Старшая медсестра непонимающе сморгнула, и стало очевидно, что о вчерашнем разговоре она попросту забыла.
— Так вы же вроде сказали — если хуже будет. Ну, точно! — тотчас оправилась она. — Вы еще сказали поглядеть. Если чего, тогда вызвать.
— Так вот у него это самое «если чего». Вы за ночь хоть раз в палату заходили?
— Ну.
— Что «ну»?!
— Вроде. У меня их двадцать палат. Рази ж упомнишь?
— Но это послеоперационный больной с изношенным сердцем! Уж за такими-то хотя бы можно присматривать?! — он кричал, и на этот раз не хотел себя сдерживать. — А вам опять дозвониться ночью не могли.
— Да чего случилось-то?
— Видите ли, Таисия Павловна, у Шохина начался отек легкого, — мягко, стараясь сбить накал в кабинете, пояснила Татьяничева.
— В ваше дежурство, между прочим! — Карась обличающе ввинтил в воздух палец.
— Да что, в самом деле?! — голос Таисии, едва она почувствовала опасность, загрохотал, как сваливаемые с крыши листы кровельного железа. — Все-то вы недовольны. Уж, кажется, вроде стараешься. Мало эта психопатка, его жена, всю кровь высосала, так и вы. Что теперь, удавиться? Не могу ж я над каждым заместо мамки сидеть. Добро б еще ребенок был. А указания такого не было, — она опасливо посмотрела на грозно примолкшего заведующего.
— Знаете, что я сделаю в следующий раз? — нарочито тихо, стараясь быть предельно убедительным, пообещал Карась. — Я вас просто выгоню. А теперь идите отдыхайте после героической смены. Свое дело вы сделали.
Таисия развернулась с такой яростной стремительностью, что, казалось, вынесет на бедрах косяк.
— Подумаешь, могу и сама написать, — ее вроде ни к кому конкретно не обращенное удаляющееся бормотание было хорошо слышно. — Тоже мне место. Насквозь вонючка. На улицах шарахаются.
— Сволочь какая, — тихо, бессильно прошептал Карась. Чуть что — и в кусты. И главное, никуда ведь он ее, сволочь такую, не выгонит.
— И ведь не выгонишь стерву, — повторил он вслух.
— А чего тебе ее гнать?
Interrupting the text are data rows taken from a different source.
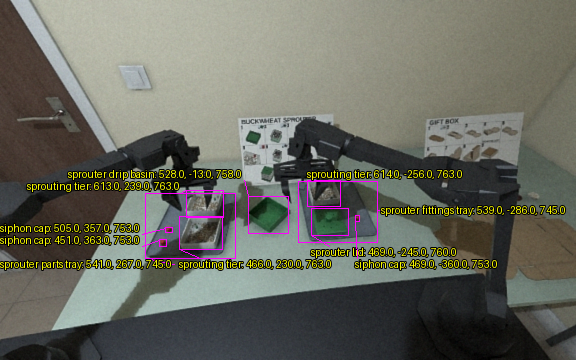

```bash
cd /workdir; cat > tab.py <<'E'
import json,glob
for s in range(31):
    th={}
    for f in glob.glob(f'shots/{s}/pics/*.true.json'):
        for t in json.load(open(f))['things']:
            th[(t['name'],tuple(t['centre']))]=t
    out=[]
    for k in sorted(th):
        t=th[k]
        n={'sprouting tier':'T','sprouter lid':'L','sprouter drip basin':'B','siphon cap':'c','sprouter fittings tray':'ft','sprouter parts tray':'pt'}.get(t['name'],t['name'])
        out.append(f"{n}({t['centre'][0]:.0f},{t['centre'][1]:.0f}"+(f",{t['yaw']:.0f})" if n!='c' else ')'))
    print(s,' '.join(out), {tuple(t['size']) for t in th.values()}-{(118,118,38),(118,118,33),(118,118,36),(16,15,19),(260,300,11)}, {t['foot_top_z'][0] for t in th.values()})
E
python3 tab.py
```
Приличная медсестра.
Карась с показным неодобрением посмотрел на Татьяничеву.
— Что ты собираешься делать с Шохиным? — вопросила та, равнодушная к начальственному гневу.
— К чему вопрос?
— Просто вижу, каким боком он тебе может выйти.
— Это-то здесь при чем?
— И все-таки, что ты думаешь теперь? — она настойчиво нажала на последнее слово.
— То, что положено врачу, — вытягивать! — его раздражение стало устойчивым, как бывало всегда, когда кто-то пытался надавить на него против воли. — Если в ближайшее время не стабилизируется сердце, переведу в кардиологию.
— Нет.
— Что нет?!
— К Самарину ты его не переведешь. Во всяком случае, до визита Ходикяна. Или ты забыл, что Самарин метит на нашу аппаратуру?
— Чушь какую-то несёшь, — Карась плюхнулся в свое кресло. — Что с того, что я переведу старика с больным сердцем в кардиологию? Как это можно обернуть против меня?
— Как угодно, наивненький ты наш. Во-первых, не забывай, что это не просто старик, а послеоперационный больной, и сердечная недостаточность началась после операции. А кто сказал, что не в связи с операцией? Во-вторых, его жена-психопатка своими придирками и подозрительностью уже извела весь персонал. Так что убедить ее товарищу Самарину в том, что состояние мужа — результат халатности заведующего урологическим отделением, — раз плюнуть. Тем более…
— Что тем более?! — он требовал голосом: молчи, ведь это ж неправда.
— Тем более, так оно и есть, — безжалостно ударила Татьяничева. — С его-то сердцем и не взять под кардиологический контроль? Ты в последние годы был удачлив, Илюша, и, как следствие, стал самоуверен. А это, мой друг, чревато.